Will artificial intelligence replace the conventional weather forecasting system?

The 76th anniversary of the landing of Normandy was celebrated some days ago, a relevant historical event for the end of the Second World War and when meteorology played a crucial role. The landing took place exactly on June 6, 1944 due to the prior weather forecasts successfully conducted.

From its inception, meteorology has been progressing as other disciplines also advanced and, above all, accompanied by the technological progress of the 20th century, which allowed the development of mathematical models (thanks to the advance in computing) and the appearance or improvement of remote sensing instruments and devices such as satellites.

Therefore, it is unquestionable that in this new era, the fourth industrial revolution or digital revolution, meteorology cannot remain on the sidelines. In a similar way to the previous historical path it is imaginable that the current level of computational power and advances in artificial intelligence may transform the way we know the world of weather forecasting. Machine learning techniques (Machine Learning, ML), which feeds mainly on the historical data of the meteorological variables, may replace formal methods.

Is this a real possibility?

Currently used models, called numerical prediction models (NWP), are capable of solving the equations that govern the behaviour of the atmosphere, a complex system of nonlinear equations that require the use of certain approximations and physiographic parameters of the territory as realistic as possible. NWPs are currently essential for weather forecasting, providing useful and reliable information in many areas. However, the need to use initial conditions given by other models and the existence of parameters (necessary to include physical processes with spatial and temporal scales too small for the model to be able to explicitly represent them), among other factors, introduce cumulative errors in the results. In addition to this, this type of model involves a high computational cost, which consumes most of the energy of supercomputers, as it is the case of the Meteosim cluster, that performs simulations with the highest possible spatial and temporal resolution.

Currently, hundreds of millions of observations are available in a daily base from weather stations (surface and height), ships, planes, radars, etc.

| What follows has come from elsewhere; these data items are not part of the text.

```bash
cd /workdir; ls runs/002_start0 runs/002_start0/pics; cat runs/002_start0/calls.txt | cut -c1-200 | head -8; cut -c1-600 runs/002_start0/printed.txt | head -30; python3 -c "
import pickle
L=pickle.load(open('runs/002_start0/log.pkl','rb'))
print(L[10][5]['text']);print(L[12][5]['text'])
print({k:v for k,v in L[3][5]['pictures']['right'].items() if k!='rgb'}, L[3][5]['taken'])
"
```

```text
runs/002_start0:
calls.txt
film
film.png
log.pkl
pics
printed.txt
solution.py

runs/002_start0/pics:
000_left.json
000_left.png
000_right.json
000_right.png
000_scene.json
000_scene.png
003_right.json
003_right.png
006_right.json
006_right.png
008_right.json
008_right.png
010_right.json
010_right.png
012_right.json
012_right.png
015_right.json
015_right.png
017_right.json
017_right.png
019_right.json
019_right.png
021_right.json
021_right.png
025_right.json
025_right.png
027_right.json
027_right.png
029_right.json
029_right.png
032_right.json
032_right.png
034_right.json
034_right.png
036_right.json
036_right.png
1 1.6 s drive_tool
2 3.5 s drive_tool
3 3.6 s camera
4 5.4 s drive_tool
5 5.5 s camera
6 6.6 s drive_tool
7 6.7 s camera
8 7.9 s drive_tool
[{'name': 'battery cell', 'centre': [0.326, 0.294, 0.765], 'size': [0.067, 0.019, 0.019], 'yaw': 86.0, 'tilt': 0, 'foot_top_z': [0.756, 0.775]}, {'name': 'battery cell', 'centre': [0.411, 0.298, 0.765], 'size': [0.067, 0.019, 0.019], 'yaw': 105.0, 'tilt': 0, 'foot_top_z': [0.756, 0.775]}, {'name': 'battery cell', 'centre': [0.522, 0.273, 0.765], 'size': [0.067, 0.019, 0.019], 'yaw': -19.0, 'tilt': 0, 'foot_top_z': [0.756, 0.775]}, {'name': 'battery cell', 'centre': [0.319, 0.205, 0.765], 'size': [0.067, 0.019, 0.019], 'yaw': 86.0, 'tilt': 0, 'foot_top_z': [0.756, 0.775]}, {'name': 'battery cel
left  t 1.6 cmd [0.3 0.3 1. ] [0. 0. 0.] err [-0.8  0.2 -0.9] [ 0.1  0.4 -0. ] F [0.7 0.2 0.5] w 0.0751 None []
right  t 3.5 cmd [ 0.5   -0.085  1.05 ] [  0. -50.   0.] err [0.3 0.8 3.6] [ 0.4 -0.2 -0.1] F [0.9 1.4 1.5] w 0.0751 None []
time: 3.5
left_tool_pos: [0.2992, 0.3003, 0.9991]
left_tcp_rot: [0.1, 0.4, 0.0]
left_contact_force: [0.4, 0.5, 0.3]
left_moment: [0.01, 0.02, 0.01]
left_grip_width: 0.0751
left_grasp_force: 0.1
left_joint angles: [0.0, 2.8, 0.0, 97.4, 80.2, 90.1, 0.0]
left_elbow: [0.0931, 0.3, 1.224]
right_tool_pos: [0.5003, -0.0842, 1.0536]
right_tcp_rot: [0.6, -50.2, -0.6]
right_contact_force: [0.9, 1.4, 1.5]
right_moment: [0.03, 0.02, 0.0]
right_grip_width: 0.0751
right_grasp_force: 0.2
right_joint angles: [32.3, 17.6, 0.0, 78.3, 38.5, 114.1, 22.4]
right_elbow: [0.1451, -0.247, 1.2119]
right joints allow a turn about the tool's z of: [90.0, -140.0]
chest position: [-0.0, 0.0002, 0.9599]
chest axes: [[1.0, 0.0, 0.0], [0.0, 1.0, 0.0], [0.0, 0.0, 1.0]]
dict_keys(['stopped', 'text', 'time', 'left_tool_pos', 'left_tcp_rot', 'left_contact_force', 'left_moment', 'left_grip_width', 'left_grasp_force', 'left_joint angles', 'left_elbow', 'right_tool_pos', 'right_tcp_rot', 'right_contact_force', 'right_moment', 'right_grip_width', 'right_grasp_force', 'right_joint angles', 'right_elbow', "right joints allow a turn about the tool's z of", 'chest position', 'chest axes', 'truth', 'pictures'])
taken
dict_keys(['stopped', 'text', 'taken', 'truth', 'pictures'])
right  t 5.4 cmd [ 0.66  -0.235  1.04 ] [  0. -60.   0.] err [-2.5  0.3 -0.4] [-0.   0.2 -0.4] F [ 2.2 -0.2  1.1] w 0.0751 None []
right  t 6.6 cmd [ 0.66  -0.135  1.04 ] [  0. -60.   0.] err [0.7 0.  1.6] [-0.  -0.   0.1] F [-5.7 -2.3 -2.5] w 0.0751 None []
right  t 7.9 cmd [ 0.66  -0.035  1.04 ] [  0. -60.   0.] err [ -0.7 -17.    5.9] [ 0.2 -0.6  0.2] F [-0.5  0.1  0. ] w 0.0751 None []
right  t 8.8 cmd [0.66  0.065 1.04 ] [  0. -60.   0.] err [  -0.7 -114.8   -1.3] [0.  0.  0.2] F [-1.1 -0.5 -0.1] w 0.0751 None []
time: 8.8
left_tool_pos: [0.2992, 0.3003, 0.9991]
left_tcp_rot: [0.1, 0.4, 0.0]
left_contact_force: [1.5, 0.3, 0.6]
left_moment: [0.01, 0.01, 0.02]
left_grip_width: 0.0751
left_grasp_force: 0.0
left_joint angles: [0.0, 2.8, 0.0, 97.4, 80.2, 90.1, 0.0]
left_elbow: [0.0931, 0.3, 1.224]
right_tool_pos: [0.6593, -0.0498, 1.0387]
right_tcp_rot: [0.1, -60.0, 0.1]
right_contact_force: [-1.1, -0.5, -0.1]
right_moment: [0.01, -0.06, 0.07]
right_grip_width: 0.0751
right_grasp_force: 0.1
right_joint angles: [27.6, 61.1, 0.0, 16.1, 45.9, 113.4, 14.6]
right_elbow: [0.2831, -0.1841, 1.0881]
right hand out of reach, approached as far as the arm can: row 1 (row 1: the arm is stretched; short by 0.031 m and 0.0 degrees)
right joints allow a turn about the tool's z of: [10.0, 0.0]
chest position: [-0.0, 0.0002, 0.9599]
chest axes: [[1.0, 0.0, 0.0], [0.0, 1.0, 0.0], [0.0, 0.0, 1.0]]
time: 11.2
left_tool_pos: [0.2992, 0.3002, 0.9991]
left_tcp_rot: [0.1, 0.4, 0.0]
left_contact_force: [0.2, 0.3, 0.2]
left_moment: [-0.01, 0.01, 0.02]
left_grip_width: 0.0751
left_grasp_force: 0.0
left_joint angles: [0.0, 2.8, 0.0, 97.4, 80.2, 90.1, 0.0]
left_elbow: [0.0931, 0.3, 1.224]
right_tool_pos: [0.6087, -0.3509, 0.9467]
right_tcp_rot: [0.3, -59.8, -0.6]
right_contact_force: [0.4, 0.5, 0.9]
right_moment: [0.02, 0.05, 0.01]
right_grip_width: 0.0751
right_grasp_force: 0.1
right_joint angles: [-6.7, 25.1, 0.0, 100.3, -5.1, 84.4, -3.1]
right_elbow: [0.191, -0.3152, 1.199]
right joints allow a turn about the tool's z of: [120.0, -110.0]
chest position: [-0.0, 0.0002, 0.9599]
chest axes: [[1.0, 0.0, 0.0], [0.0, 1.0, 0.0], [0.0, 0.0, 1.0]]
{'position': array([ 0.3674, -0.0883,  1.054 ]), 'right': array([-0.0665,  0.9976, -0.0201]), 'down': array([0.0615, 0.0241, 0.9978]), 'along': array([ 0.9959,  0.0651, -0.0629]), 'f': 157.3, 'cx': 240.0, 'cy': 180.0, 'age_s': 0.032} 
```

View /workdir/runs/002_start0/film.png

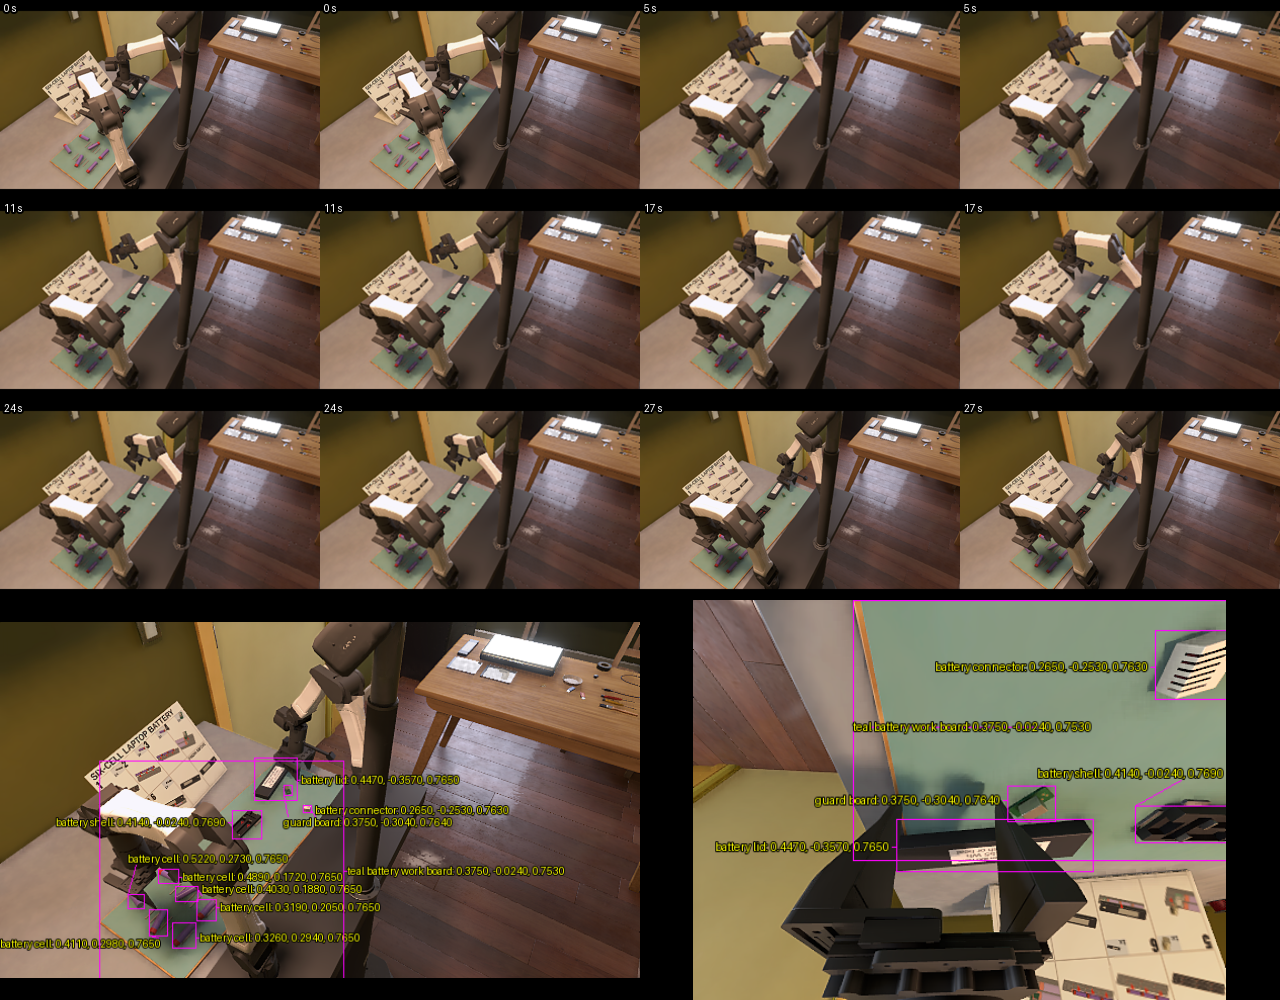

Likewise, the interconnected world (Internet of Things, IoT) in which we live has collaborated to increase this database. Imagine, for example, a mobile phone that records temperature and pressure. There is, therefore, an extensive network of records collected over the past decades.

Given the existence of this large database and in view of the computational cost and complexity involved in solving the atmospheric equations, can ML techniques learn from historical data, without any information on the dynamics of the atmosphere, and produce weather forecasts?

Machine learning is a subset of artificial intelligence that consists of creating algorithms that can modify themselves without human intervention to produce the desired result, when fed through a set of data. The main objective is to create systems that are capable of learning automatically, without the need to program, that is, without providing the instructions or steps to follow to obtain the forecast.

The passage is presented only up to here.